Pescara. L’esasperazione della marineria pescarese, condannata alla paralisi da un dragaggio ritardato e risicato, è sfociata stamattina in protesta. Mentre i pescherecci hanno bloccato la banchina commerciale del molo di levante, i marinai sono saliti in corteo sulla rampa dell’asse attrezzato bloccando il traffico del centro per tutta la mattina. E all’arrivo del sindaco Albore Mascia l’esasperazione è diventata rabbia manifesta.
Il corteo, già in programma da alcuni giorni con annessa mobilitazione di Questura e polizia municipale, sarebbe dovuto partire dal mercato ittico e procedere verso il Palazzo di Città. Invece è partito dal molo sud, perché i manifestanti hanno voluto prima attraccare i pescherecci sulla banchina commerciale, li dove non possono stare, dove vanno a scaricare le navi cargo. Ma anche dove è piazzato il macchinario per il trattamento del materiale risultato dal dragaggio incriminato: quello di appena 2mila metri cubi, quello che non ha risolto nulla, quello per cui oggi si protesta. A permanere attualmente sono due problemi di fondo: il reperimento dei fondi per una pulizia massiccia ed estesa del fondale ormai ridotto all’osso, e individuare un luogo dove poter riversare i fanghi per evitare di portarli in costosi e specializzati siti di trattamento e smaltimento.

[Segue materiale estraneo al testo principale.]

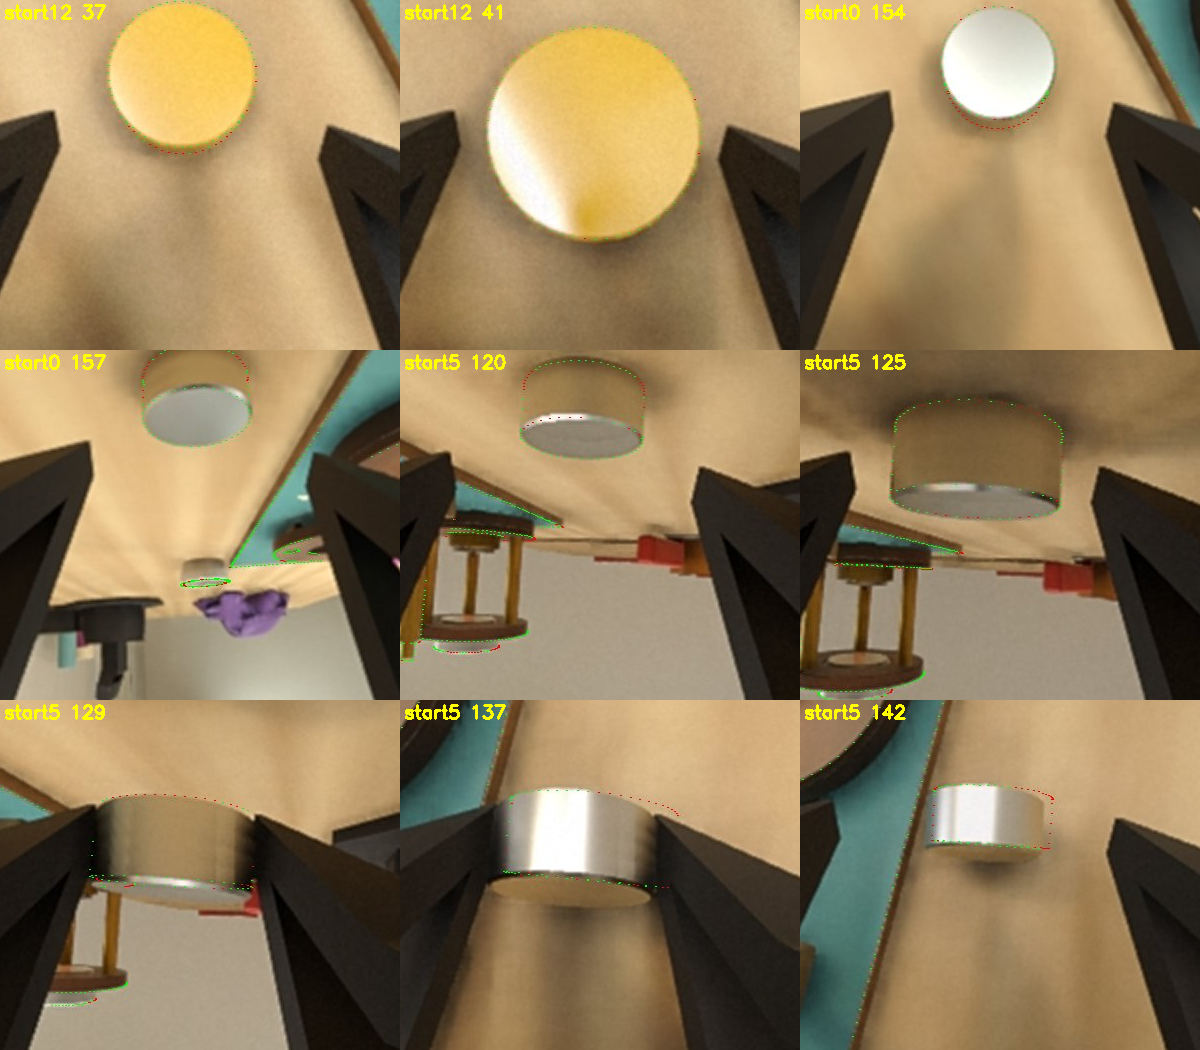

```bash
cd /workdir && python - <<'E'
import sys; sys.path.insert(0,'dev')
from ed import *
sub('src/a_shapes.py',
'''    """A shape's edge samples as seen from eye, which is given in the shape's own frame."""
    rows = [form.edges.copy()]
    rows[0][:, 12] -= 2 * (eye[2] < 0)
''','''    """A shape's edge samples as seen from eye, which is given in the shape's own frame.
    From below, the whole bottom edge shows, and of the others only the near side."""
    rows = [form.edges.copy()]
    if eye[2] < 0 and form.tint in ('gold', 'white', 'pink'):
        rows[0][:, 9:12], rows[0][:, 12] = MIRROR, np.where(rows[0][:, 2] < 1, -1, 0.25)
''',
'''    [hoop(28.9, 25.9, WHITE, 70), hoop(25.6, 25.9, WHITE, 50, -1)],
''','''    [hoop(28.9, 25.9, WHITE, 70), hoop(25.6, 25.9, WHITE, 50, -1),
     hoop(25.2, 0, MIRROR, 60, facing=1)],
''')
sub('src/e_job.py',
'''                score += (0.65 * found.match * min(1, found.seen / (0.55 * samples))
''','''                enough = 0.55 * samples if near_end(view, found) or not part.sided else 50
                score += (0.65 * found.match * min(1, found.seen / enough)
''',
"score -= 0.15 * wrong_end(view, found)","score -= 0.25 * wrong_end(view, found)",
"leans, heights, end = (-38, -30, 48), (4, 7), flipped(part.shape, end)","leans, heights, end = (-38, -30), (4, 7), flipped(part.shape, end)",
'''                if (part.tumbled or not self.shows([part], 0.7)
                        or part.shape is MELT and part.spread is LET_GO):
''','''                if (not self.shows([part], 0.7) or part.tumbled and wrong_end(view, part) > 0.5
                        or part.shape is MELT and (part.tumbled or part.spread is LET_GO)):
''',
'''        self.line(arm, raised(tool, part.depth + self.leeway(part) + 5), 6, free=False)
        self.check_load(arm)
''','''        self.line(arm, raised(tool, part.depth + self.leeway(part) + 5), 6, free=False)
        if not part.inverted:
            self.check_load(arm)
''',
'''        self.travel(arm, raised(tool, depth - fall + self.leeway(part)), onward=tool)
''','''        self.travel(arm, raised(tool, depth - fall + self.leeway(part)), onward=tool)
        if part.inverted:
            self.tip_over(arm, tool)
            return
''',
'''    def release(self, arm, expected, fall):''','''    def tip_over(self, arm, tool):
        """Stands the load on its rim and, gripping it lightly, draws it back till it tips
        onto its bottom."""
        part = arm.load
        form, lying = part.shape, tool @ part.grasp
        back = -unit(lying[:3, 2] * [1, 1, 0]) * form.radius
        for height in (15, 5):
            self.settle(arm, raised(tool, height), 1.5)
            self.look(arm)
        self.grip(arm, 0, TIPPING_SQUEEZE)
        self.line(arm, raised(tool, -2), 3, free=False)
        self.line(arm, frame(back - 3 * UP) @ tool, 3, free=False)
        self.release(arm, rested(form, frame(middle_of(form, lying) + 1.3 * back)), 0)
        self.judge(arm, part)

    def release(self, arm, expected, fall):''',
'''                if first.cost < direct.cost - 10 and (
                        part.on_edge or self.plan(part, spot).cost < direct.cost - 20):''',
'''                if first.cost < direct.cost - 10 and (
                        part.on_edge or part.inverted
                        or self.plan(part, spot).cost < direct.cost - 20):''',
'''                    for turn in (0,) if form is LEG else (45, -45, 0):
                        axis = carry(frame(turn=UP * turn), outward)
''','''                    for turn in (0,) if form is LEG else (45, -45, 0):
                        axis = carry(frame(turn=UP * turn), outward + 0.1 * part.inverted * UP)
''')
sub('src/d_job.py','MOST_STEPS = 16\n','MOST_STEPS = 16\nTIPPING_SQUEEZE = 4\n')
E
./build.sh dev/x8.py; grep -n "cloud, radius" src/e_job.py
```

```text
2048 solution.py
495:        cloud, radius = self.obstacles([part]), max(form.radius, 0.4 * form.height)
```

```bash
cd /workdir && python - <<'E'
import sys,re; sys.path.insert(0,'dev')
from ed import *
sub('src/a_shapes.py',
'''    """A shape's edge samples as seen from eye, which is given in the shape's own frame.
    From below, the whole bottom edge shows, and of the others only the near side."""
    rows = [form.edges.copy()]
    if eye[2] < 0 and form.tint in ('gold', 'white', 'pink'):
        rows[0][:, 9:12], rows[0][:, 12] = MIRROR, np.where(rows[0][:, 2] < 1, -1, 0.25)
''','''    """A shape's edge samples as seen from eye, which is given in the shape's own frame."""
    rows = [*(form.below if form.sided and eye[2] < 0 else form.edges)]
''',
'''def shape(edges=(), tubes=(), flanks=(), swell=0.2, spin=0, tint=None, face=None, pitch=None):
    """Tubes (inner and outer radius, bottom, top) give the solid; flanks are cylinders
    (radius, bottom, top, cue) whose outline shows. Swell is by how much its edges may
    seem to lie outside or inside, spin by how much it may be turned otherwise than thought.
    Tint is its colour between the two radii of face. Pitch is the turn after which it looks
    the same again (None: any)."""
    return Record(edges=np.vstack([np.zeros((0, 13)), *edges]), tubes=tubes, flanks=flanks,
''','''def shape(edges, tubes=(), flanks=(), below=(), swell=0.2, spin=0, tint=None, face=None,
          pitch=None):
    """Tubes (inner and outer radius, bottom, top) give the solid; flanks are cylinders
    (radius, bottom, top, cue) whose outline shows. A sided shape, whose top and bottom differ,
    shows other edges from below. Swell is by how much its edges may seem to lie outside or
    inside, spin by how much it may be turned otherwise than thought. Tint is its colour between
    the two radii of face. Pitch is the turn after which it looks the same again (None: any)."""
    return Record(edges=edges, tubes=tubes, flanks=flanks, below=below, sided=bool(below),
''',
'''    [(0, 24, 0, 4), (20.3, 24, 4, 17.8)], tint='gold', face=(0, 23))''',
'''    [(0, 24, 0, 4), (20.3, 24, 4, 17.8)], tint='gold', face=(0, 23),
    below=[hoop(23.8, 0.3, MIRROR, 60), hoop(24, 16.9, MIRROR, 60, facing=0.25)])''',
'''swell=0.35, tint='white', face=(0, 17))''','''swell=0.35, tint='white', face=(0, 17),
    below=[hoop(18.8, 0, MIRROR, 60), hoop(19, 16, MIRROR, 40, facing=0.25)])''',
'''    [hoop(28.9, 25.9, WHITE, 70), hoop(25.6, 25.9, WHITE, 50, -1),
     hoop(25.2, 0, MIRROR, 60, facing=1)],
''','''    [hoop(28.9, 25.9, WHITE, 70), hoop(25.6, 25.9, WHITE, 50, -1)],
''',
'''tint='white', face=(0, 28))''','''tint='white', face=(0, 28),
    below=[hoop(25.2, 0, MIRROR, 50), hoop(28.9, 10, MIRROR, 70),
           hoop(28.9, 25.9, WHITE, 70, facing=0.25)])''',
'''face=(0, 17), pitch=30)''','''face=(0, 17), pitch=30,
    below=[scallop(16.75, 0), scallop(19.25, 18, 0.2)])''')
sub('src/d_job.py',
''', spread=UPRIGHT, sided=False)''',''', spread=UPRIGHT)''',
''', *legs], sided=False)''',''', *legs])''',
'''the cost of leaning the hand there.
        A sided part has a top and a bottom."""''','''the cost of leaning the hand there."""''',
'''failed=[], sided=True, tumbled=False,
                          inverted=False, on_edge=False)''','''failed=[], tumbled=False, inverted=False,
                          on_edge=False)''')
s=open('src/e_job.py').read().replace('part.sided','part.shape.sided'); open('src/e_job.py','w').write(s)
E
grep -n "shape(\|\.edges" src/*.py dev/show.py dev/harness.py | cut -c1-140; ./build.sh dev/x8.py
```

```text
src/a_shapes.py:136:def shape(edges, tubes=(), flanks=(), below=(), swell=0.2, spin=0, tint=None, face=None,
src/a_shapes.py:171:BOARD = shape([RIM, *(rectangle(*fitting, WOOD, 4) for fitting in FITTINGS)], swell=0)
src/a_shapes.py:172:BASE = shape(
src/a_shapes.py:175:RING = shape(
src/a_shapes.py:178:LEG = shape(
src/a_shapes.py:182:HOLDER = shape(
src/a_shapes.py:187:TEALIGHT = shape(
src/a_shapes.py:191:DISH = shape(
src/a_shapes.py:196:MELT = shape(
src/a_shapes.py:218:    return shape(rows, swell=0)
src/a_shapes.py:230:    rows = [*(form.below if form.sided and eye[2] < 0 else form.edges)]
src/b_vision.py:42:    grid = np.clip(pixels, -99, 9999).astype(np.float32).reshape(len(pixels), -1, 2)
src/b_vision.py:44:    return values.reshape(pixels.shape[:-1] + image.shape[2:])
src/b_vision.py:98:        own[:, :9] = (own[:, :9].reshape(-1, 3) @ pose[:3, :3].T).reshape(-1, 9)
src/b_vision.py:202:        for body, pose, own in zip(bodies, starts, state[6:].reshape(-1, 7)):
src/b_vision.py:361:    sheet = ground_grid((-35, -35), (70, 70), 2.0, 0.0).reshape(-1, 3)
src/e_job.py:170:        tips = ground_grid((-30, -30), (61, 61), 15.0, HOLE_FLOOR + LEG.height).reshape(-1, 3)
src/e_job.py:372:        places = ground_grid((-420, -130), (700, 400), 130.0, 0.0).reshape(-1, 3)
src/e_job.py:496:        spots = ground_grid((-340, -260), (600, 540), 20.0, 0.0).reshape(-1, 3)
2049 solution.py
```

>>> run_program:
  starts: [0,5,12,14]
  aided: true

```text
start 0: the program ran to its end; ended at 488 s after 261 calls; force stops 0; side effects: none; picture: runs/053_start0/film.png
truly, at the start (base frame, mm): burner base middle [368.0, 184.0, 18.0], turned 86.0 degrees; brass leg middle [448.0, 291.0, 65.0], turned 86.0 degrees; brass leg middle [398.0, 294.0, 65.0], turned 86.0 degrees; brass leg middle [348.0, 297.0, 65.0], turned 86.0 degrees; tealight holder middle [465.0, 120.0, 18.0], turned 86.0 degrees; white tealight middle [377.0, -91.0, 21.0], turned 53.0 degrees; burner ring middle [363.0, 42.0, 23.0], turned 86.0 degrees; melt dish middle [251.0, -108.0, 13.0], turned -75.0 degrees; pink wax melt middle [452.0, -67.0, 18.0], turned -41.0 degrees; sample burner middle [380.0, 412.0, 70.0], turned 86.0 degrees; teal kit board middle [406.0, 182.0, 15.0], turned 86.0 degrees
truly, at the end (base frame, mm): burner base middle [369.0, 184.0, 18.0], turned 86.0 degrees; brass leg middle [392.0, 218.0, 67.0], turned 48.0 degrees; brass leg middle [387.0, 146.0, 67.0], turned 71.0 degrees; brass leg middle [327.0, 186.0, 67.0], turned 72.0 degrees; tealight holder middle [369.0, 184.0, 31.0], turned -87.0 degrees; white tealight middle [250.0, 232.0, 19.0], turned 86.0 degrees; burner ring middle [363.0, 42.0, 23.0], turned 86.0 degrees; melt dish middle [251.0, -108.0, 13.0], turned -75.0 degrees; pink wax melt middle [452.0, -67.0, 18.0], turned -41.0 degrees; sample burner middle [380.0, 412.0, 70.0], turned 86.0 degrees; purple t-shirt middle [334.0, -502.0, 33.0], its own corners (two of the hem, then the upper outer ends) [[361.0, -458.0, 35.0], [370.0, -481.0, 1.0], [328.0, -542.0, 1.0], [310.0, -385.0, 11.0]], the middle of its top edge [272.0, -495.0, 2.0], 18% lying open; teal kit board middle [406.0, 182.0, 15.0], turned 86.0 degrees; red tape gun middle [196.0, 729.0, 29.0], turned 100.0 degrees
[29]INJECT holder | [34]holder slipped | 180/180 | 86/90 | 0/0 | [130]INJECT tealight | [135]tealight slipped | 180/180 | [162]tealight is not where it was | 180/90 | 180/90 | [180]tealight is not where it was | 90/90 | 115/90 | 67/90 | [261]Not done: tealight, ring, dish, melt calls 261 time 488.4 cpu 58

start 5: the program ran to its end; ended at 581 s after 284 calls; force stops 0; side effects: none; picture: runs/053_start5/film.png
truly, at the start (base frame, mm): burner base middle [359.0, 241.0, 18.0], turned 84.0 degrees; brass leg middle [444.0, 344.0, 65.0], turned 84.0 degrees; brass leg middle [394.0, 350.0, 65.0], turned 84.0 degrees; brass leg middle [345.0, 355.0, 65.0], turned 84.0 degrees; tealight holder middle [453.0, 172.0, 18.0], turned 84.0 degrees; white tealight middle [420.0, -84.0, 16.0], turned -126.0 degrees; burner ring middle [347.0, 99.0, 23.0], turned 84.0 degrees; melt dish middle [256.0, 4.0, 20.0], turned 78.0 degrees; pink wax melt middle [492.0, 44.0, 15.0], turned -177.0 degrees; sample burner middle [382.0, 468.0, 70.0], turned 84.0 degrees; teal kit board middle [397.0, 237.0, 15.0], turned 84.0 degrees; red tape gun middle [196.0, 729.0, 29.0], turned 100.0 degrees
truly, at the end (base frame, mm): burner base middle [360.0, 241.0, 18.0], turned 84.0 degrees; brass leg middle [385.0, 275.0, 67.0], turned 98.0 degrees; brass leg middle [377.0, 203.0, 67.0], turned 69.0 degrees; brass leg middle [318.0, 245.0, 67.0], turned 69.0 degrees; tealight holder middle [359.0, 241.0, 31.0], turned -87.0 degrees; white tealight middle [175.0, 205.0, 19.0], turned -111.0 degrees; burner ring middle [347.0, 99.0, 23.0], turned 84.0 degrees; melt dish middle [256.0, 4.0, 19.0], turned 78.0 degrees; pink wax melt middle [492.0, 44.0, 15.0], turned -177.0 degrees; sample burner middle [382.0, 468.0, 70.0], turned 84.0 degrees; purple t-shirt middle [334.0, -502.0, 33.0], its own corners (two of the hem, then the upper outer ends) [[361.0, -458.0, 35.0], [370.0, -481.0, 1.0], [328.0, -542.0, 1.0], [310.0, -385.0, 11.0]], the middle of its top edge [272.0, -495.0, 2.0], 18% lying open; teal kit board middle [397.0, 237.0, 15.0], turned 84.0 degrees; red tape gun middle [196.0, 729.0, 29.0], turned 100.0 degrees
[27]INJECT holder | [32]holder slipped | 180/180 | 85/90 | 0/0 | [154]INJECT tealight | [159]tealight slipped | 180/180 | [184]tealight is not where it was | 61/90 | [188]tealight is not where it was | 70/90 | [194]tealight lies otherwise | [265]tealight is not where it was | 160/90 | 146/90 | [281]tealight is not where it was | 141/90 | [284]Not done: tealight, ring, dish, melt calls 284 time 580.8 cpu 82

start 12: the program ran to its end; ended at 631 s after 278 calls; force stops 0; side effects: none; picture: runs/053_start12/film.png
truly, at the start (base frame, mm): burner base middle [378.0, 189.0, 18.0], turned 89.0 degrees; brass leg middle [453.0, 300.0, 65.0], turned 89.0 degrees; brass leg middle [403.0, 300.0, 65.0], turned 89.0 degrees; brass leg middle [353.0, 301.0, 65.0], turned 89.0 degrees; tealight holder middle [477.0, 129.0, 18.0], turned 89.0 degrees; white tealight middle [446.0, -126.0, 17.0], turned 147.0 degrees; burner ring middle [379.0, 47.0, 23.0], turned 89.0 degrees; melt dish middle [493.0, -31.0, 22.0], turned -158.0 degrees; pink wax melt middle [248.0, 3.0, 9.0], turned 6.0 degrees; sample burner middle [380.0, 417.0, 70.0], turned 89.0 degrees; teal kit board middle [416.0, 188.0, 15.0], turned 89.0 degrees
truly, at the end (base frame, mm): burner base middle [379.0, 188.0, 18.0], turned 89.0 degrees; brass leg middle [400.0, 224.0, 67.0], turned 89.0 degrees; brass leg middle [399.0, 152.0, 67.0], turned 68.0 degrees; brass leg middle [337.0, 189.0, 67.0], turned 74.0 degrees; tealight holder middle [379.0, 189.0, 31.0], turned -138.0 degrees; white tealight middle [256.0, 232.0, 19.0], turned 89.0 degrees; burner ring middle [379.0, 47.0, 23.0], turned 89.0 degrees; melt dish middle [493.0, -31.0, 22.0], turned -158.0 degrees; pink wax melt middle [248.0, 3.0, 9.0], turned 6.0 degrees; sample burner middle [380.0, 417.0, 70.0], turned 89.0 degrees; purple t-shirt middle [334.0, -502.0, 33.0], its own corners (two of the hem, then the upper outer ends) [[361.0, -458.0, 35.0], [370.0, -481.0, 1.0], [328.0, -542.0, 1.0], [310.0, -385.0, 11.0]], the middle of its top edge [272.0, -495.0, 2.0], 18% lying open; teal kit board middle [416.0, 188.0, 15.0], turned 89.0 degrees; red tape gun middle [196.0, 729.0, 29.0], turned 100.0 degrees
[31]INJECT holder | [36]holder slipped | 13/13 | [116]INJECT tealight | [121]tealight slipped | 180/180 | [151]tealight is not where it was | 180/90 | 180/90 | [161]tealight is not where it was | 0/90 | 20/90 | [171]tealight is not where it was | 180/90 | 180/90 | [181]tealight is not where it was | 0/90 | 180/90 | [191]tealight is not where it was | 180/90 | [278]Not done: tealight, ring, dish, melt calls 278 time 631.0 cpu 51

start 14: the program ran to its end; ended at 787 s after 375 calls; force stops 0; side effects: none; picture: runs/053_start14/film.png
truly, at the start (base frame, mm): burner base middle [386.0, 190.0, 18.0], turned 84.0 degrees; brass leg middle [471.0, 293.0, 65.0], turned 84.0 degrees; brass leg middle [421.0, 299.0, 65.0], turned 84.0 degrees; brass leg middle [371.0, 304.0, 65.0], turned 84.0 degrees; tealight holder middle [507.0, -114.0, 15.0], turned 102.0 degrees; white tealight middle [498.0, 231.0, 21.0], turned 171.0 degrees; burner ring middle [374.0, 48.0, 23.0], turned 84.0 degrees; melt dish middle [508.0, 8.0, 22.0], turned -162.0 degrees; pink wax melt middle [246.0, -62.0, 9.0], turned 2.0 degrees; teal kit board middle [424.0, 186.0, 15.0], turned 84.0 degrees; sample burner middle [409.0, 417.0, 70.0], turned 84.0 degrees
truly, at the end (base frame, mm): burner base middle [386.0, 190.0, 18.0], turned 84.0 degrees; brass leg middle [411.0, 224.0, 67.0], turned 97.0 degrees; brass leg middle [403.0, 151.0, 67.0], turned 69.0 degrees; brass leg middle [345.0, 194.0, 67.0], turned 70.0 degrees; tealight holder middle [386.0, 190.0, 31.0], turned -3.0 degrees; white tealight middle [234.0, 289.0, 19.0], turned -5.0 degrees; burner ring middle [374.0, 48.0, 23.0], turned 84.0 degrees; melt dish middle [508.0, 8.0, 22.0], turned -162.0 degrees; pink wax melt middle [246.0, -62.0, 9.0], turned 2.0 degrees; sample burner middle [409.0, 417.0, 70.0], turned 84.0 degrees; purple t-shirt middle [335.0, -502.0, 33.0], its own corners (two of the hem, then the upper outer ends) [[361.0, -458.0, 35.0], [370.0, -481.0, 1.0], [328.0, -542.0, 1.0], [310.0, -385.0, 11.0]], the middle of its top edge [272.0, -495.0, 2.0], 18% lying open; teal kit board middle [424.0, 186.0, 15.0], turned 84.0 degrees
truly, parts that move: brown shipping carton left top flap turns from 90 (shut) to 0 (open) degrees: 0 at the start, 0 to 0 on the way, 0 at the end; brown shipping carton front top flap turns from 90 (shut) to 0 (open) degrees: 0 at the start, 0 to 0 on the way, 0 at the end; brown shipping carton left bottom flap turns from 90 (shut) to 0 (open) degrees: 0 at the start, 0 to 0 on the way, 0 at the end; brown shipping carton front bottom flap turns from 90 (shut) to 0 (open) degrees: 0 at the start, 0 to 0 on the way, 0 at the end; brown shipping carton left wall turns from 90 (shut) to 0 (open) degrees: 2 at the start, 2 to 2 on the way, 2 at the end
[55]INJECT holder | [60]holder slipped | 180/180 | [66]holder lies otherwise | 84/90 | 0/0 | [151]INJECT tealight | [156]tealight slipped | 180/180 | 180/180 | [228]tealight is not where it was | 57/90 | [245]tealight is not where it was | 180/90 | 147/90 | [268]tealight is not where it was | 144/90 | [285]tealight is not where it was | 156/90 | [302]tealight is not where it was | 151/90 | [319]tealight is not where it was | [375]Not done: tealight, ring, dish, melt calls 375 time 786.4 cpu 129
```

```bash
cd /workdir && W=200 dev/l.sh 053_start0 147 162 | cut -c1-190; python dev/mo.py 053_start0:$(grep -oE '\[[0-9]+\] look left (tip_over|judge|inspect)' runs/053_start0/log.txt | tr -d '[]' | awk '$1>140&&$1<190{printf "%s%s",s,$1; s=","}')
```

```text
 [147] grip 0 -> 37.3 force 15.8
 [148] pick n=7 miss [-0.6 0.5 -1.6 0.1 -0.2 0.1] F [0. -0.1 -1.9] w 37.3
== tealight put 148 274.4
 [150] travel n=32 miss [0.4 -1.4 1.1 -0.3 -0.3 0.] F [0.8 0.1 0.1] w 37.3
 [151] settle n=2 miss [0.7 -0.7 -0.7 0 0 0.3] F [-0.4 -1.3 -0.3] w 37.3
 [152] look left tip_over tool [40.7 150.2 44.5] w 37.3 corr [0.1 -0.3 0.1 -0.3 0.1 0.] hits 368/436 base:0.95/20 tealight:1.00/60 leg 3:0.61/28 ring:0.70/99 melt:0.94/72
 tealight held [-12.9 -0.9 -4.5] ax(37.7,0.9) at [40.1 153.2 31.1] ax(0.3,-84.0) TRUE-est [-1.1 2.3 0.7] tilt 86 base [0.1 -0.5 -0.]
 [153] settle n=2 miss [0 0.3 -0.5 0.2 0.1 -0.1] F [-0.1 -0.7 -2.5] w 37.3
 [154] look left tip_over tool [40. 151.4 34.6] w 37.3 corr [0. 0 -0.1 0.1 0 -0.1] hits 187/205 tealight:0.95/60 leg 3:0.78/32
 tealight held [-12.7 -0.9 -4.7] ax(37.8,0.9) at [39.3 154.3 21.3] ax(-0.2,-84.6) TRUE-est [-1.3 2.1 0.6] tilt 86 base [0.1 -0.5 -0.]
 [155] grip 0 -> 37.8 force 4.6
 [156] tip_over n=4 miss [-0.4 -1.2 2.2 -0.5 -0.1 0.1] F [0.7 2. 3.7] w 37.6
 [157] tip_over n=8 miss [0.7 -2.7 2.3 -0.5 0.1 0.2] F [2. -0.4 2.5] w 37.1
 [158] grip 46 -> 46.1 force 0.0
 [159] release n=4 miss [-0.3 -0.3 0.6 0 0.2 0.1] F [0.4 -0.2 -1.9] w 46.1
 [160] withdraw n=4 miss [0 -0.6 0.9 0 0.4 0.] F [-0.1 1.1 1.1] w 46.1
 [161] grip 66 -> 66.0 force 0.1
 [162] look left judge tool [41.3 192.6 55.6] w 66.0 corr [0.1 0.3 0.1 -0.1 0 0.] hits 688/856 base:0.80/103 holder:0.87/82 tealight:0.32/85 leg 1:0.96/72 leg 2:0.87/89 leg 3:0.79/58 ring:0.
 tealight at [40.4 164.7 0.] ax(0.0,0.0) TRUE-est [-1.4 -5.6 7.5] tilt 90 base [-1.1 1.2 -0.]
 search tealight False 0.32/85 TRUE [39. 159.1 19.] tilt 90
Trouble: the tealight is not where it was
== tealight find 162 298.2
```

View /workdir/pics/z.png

Poi si incamminano sulla banchina. Sono i circa 70 cuori pulsanti del porto, quelli che nel periodo fulgente di qualche anno fa erano più del doppio, quelli che prendono il diritto di protestare direttamente dal mare: perché se le condizioni del porto rimangono quelle attuali loro non rischiano solo il posto di lavoro, rischiano la vita. Ad esacerbare gli animi c’è la brutta avventura capitata ad alcune barche durante la notte di martedì: pioggia, brutto tempo, mare in tempesta; alcune navi uscite a pescare cercano di rientrare in porto ma rimangono incagliate nella secca generale della darsena. Un’ avventura che rischia di capitare quasi tutti i giorni: “Non abbiamo paura nemmeno del mare in tempesta”, dice uno dei marinai, “cominciamo ad aver paura ogni volta che dobbiamo rientrare in questo porto”. La marcia sfila silenziosa lungo il tratto finale del canale, poi sale sulla rampa dell’asse attrezzato, proprio di fronte al comando della Capitaneria di porto, dove cominciano i primi fischi. Un silenzio che procede pacatamente borbottante, ma sbotta sul cavalcavia sopra il fiume, dove i marinai trovano ad aspettarli il sindaco Albore Mascia e il presidente della Camera di commercio di Pescara, Daniele Becci.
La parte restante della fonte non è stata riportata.